The Prime Minister is pretty angry with Boris. But the idea that they’ve competed with each other since school is wrong. Boris is two years older than Cameron — and differences in age are like dog years when you’re young. When I was 13, 15-year-olds seemed like grown-ups, 6ft tall with three days’ growth. When I interviewed Cameron last year, he said he’d hardly known Boris at Eton because he was in College — the scholars’ house — and two years above him. Cameron did remember Boris on the rugby field because he was so dishevelled and ferocious. And he watched him in a few debates at the Oxford Union. But that was as close as they got in their youth. I asked Cameron if there was anything in the idea of these two boys vying to be PM. ‘It would make a great book but it’s not true at all,’ he said. That won’t stop someone writing it.

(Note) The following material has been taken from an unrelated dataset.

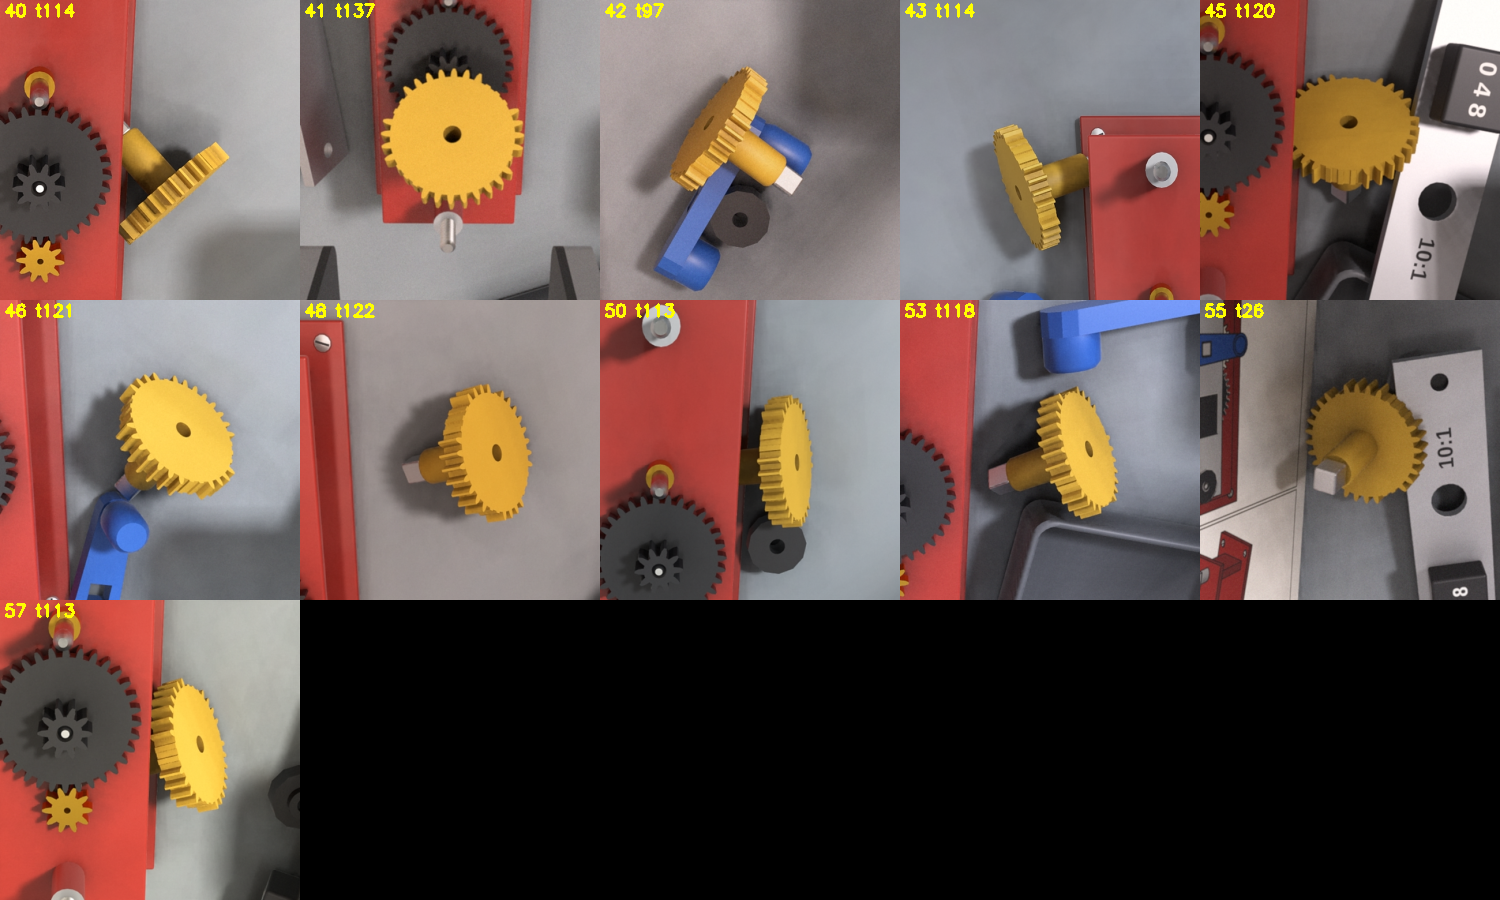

Cameron added that he saw his relationship with Boris as ‘co-opetition’: they had arguments and discussions about all sorts of things but, in the end, they always tried to work together and find the right way through. This week, the co-opetition turned into straight competition.
My local paper, the Camden New Journal, reports that this month Ed Miliband returned to his alma mater, Haverstock School in north London. His speaking topic? ‘The skills necessary to succeed at work.’ Here’s hoping a cheeky schoolboy asked him how effectively he deployed those skills last year.
I’m writing this in snowy Quebec. Because the EU referendum is on my mind, I ask every Quebecois I meet about their referendum in 1995 — when they voted to remain part of Canada by a margin of 1 per cent Now, they all said, the vote would be more in favour of staying Canadian.